Ideas of “academic freedom” in terms of how courses should be designed and taught often butt heads with usability principles and institutional priorities when it comes to on-line learning. This debate is well captured in a tweet from @neilmosley5 and the subsequent string of responses, that cover ground include standardisation of courses, Geocities, cognitive load, Pink Floyd’s The Wall, and some rather tortured analogies. Well worth a read to tour the many perspectives.

***

Student Guide to the Hidden Curriculum from the Quality Assurance Agency for Higher Education

Starting tertiary study can be a confusing experience for students, particular those who are first in family. There are labyrinthine systems to navigate and new terminology and concepts that are often treated as assumed knowledge. What is a PhD, a journal article, peer review? This guide, while UK-centric, offers clear and well-written explanations designed to support new students in this new world. I absolutely wish I had something similar when I started uni. (Thanks Thao for sharing).

***

Call for contributions – Innovation in Higher Education Assessment in COVID19 from JUTLP

The Journal of University Learning and Teaching Practice is an open publication hosted by the University of Wollongong. They are currently calling for contributions to an upcoming issue relating to innovation in assessment in the time of COVID19. Abstracts are due by November 1.

***

The Dreambank from University of California, Santa Cruz

Most of the time, hearing people recount their dreams can be a little tedious. They don’t fit conventional story structures and the details can be somewhat liminal. This site however, from psychology researchers at UCSC, captures brief (~100 words) retellings of more than 20,000 dreams from people aged between 7 and 74 over decades. It also includes discussions between the researchers and dreamers about the dreams. I spent way too long trawling through these one evening but it is a marvellous window into the minds of people we’d never otherwise hear.
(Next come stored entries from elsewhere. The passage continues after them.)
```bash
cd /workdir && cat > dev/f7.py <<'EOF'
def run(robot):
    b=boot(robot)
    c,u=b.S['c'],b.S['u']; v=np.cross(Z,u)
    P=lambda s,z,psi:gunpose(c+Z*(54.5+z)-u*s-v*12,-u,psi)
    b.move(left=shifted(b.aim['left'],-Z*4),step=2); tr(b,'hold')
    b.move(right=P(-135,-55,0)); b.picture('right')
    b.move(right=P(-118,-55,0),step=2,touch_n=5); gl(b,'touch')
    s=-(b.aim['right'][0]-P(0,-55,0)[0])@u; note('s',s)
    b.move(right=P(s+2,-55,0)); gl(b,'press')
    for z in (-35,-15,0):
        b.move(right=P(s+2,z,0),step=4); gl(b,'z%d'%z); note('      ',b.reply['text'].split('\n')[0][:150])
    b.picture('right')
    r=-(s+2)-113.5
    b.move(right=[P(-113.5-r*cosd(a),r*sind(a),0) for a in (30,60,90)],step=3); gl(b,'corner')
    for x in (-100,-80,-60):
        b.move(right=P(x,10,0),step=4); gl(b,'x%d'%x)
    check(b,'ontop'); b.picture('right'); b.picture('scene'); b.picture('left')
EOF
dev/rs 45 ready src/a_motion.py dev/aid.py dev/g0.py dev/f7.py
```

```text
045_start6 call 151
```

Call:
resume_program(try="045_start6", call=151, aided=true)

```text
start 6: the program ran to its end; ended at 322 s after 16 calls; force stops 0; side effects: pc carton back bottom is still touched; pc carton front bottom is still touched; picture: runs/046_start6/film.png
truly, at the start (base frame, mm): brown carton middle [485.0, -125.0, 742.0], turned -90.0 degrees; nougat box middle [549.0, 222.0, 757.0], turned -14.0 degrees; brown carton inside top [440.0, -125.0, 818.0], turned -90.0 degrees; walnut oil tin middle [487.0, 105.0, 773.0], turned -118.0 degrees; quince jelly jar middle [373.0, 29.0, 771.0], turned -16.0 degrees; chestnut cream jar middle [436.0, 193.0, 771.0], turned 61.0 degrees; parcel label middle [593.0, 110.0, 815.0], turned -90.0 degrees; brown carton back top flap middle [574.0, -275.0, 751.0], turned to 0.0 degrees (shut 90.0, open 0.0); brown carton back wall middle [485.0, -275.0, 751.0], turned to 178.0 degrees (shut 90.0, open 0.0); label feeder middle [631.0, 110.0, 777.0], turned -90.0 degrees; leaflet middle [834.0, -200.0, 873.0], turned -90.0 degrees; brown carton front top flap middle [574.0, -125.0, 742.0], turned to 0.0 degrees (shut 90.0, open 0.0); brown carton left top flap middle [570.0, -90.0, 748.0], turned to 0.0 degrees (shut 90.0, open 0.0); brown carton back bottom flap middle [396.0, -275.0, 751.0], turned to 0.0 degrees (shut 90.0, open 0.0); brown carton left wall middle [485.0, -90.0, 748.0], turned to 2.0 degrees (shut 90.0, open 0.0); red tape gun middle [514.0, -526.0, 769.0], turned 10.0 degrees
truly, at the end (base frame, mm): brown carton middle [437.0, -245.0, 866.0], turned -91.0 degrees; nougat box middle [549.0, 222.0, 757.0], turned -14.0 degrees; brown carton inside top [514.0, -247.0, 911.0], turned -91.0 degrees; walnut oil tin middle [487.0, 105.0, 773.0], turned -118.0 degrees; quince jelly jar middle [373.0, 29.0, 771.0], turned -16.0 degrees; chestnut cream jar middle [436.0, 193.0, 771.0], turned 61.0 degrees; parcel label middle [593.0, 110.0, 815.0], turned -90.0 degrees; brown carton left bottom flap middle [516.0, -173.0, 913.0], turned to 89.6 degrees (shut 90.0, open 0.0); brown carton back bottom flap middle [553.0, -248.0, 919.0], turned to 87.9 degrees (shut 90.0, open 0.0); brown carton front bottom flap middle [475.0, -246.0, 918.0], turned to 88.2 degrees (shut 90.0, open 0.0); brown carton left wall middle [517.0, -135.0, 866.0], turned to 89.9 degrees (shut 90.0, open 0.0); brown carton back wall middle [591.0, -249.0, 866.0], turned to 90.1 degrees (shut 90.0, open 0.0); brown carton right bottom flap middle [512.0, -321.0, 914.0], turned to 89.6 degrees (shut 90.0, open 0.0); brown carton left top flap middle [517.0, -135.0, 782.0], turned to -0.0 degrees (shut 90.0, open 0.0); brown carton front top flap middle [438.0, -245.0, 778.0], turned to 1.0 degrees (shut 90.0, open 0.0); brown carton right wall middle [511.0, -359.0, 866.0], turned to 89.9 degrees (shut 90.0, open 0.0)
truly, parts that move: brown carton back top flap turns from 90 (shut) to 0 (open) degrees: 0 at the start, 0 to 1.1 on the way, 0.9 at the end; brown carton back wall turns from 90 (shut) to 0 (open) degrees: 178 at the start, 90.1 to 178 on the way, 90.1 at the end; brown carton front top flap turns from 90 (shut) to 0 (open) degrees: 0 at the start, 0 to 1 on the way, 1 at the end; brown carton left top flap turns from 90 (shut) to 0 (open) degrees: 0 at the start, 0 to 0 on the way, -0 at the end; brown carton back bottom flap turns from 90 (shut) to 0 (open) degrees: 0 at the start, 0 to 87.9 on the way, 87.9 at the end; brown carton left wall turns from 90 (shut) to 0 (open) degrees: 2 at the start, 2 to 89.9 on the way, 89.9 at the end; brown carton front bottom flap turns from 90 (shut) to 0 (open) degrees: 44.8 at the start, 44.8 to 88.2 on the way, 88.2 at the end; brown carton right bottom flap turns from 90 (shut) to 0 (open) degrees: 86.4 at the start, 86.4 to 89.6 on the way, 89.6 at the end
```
Colin Simpson has worked in education technology in the tertiary sector since 2003 and is employed by Monash University’s Education Innovation team. For more from Colin, follow him on Twitter @gamerlearner

 

Appointments, achievements

Trade Minister Dan Tehan appoints former RMIT VC Martin Bean a “business champion” for Australia and Vietnam.

Peter Leggat (James Cook U) becomes a knight of the Order of St John (as in Ambulance). He was its national director of training 2013-19. Professor Leggat is also the new president of the International Society of Travel Medicine (CMM May 28).

Paul Wappett is the new CEO at the Royal Australian College of General Practitioners. He was previously CEO of the Australian Institute of Business.